“No way,” he said, stepping past her into the hallway. “Me and this tree have come too far. I need to see this through to the end.”
“It’s a Christmas tree, Freddie.”
“It’s my Everest.”
She smiled, even as her heart stumbled. She reached into her bag, trying to find her keys and ignore a litany of questions that popped up in her brain.
But why are you doing this? What does this mean? What are we even doing here?
By the time she finally found the keys and unlocked the door, it was too much. She paused before turning the knob and looked back at him.
“Thank you for helping me,” she said again.
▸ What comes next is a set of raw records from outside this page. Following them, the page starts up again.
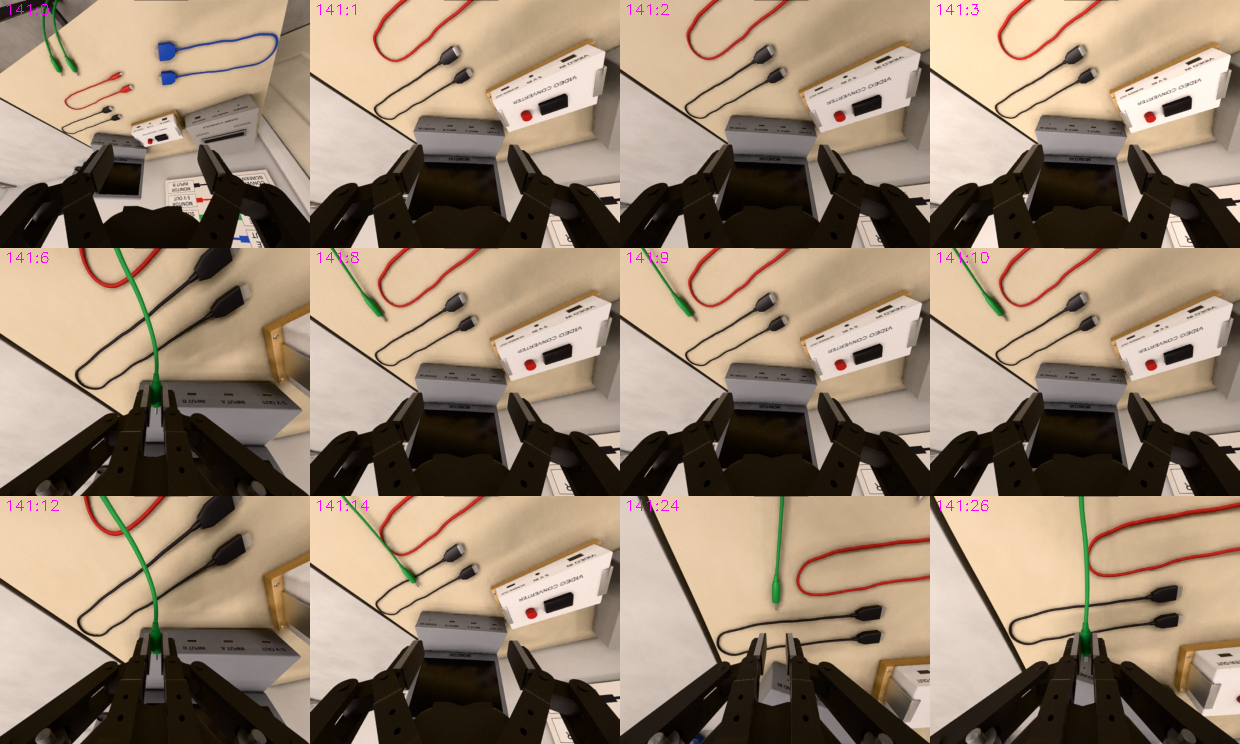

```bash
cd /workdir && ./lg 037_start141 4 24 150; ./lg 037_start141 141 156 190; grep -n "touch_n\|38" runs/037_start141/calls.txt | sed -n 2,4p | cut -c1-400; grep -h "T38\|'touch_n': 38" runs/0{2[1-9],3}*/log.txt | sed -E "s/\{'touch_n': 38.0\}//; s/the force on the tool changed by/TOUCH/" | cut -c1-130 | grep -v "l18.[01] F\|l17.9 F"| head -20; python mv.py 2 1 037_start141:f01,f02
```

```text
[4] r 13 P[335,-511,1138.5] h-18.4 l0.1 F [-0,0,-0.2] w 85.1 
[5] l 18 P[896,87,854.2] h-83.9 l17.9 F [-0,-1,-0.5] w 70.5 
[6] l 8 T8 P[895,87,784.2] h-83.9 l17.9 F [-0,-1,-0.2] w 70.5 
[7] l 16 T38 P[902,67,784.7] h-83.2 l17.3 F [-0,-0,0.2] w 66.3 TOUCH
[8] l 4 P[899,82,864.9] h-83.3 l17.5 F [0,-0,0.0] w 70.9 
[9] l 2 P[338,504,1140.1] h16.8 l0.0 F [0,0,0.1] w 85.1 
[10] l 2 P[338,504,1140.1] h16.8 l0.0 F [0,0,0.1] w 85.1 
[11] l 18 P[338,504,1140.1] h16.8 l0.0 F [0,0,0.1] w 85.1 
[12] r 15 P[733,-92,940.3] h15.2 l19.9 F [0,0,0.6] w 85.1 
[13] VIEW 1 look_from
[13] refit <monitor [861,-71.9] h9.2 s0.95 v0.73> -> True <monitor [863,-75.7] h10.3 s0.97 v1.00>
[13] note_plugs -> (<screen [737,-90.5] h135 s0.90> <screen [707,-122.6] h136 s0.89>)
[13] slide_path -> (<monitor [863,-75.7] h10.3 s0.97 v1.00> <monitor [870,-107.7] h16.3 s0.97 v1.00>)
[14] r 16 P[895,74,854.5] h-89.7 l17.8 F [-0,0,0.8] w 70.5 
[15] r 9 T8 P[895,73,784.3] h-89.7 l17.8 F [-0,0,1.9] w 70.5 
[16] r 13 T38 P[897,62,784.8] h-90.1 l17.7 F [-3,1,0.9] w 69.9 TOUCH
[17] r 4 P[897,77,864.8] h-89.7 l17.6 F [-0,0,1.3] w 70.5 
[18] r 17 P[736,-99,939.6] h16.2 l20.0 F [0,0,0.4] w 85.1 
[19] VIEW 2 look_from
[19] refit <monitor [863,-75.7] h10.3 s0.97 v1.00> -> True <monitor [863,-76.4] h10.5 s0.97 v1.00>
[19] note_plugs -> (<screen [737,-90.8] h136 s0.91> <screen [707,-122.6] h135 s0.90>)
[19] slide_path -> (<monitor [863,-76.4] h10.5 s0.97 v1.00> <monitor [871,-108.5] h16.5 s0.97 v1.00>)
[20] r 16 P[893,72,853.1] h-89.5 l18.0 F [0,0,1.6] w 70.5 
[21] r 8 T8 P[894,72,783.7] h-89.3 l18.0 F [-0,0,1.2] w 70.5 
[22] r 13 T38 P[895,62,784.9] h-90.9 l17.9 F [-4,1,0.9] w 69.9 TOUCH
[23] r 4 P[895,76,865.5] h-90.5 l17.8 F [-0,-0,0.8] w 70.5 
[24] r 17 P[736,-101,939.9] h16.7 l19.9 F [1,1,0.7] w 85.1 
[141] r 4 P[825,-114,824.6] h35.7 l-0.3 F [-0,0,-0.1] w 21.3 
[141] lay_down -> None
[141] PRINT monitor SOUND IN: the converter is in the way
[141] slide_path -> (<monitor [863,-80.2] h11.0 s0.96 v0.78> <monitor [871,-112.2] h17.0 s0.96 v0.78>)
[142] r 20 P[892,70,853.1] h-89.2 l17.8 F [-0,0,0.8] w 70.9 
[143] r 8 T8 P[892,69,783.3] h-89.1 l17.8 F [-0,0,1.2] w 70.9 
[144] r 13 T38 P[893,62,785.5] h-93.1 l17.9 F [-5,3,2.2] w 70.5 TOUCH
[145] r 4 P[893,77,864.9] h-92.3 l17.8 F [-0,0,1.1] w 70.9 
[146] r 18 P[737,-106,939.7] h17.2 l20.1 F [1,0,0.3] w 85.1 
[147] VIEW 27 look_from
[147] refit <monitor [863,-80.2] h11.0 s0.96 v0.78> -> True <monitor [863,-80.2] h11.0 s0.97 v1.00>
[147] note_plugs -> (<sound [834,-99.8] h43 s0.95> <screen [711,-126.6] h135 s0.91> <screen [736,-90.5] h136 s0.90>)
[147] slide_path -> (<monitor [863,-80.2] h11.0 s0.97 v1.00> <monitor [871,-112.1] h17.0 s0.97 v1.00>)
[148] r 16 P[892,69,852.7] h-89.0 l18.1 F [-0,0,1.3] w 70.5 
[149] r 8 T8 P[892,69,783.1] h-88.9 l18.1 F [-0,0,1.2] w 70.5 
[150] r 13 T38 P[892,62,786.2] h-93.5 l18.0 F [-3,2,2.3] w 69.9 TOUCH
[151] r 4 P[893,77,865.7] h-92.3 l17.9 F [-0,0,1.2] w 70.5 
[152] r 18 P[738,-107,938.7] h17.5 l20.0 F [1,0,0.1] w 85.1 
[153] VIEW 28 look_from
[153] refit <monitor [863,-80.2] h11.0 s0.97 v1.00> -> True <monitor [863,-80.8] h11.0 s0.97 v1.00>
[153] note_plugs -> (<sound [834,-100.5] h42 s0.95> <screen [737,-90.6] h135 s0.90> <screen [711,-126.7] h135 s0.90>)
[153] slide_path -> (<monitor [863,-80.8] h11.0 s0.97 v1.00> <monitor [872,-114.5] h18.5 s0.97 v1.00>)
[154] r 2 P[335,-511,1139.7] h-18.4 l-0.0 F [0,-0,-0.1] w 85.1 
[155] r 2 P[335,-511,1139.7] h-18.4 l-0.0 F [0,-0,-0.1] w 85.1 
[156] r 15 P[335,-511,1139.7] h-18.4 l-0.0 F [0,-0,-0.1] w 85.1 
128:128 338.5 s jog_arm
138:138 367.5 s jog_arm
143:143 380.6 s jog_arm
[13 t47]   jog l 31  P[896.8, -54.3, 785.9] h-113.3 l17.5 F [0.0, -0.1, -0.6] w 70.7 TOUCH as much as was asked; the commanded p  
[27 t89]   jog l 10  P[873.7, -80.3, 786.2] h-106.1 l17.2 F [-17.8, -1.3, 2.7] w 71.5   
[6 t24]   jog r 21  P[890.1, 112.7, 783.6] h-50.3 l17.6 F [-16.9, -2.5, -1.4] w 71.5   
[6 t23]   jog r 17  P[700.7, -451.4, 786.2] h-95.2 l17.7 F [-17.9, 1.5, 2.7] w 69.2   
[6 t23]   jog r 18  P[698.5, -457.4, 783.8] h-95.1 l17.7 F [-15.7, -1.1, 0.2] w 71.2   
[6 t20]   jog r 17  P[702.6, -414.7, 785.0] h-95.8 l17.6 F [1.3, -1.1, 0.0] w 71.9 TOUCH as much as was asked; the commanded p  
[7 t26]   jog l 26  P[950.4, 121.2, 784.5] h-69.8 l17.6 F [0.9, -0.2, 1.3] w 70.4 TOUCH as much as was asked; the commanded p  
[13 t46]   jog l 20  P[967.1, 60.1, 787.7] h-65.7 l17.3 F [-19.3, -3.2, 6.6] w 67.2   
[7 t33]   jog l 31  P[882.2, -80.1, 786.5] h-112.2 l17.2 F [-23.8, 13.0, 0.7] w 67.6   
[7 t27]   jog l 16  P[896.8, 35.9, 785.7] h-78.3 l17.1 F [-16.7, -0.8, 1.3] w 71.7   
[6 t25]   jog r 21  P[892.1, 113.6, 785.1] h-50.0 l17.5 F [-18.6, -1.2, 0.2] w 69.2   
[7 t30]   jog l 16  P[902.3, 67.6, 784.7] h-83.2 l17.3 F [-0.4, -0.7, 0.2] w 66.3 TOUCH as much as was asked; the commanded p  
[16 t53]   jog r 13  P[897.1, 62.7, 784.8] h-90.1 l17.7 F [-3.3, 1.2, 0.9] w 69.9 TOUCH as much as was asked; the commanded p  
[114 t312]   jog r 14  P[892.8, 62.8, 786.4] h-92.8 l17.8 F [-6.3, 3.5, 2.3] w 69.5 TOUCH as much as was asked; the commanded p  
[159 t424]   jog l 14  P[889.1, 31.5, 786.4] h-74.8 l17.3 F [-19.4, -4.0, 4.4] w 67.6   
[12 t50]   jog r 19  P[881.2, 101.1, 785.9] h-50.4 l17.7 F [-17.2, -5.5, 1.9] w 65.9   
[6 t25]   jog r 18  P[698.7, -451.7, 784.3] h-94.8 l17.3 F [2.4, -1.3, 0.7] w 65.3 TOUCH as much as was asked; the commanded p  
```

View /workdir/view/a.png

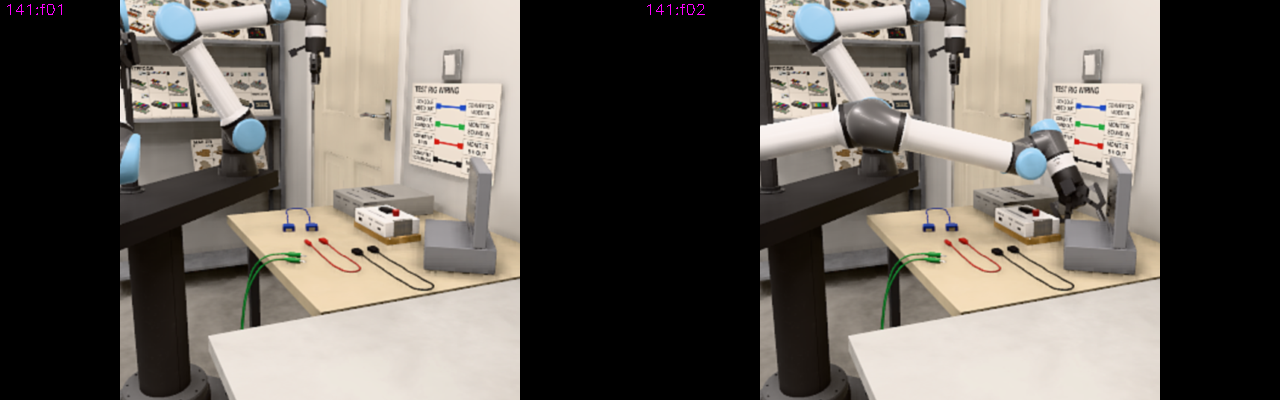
“You’re welcome.” He grinned that familiar grin, the one that seemed to erase the expensive clothes and new haircut. The one that made him look like the old Freddie again. “Now, can you open the door? I can’t feel my shoulder anymore.”
“Right.” She smiled and opened the door, staying close to the wall to make room for him to walk by.
The tree was deceptively tall, and on Freddie’s shoulder it was almost a battering ram in Cricket’s apartment, knocking over a coat rack, a collection of hats, and three plastic wineglasses before Anne found the right place for it in the corner. She set the stand down and helped him guide the trunk into it, finally getting it on the fifth try.
“Perfect,” Freddie said.
She stood up and stepped back. It was bent at an odd angle, and she could now see that it had a grand total of six branches, but she had to agree. It was perfect.
She had never bought her own Christmas tree before. To be fair, she never really had to. Walt Elliot had a twelve-foot-tall fake tree he paid someone to haul out of storage each year. While Bianca had been in charge of decorating it when she was still with Walt, the responsibility fell to Anne after the divorce. Not that anyone ever asked her, of course.
But not this year, she thought and smiled. It may have been a broken little tree, but it was hers.
“Do you have to water it?” Freddie asked, moving to stand beside her.
She looked up at him incredulously. “Freddie, your entire company was based around hydroponic farming.”
He looked almost offended. “Hey. Give me a break. The only Christmas tree I’ve ever had was that ten-foot silver monstrosity my mom puts up every year.”
Anne’s smile returned along with the memory. She had only spent one Christmas at the Wentworth home, but she remembered that tree in the window when they arrived, each needle made of silver tinsel, so its lights were almost blinding from the street.
“She doesn’t still have it, does she?” Anne asked.
He nodded. “Oh yeah. I had to haul it up from the basement just a couple of weeks ago.”
Anne laughed again. As the sound faded, a heavy silence fell, one that seemed to highlight the facts: The tree was here, it was up, and there was nothing left for Freddie to do.
But she didn’t want him to go. It felt like she was finally getting the old Freddie back and she was afraid that something as simpleas him leaving would erase all the progress they had made. She had no idea how to avoid it, though. So she just stared at the bare branches of her tree, hoping to prolong the moment before the inevitable.
“I think it needs something,” he finally said.
Right. Of course. She had to decorate it. She didn’t know how to explain to Freddie that she barely had the money to afford the tree, let alone ornaments. Then a thought popped into her mind.
“I have lights!” she exclaimed. “Wait here.”
She started toward the hallway closet before he could protest.
Chloe’s fairy lights were right where Anne had put them a few weeks ago, coiled up on the shelf.
She returned, holding them above her head like a prize catch, then plugged the cord into the socket by the tree. The floor lit up with a thousand points of light around their feet. She picked up one end and he grabbed the other, and together they found a rhythm passing the lights back and forth between them.
“This is going to look better than I thought,” Anne said halfway through the process.
“Well, you cheated,” Freddie said before handing the lights back to her to go around again.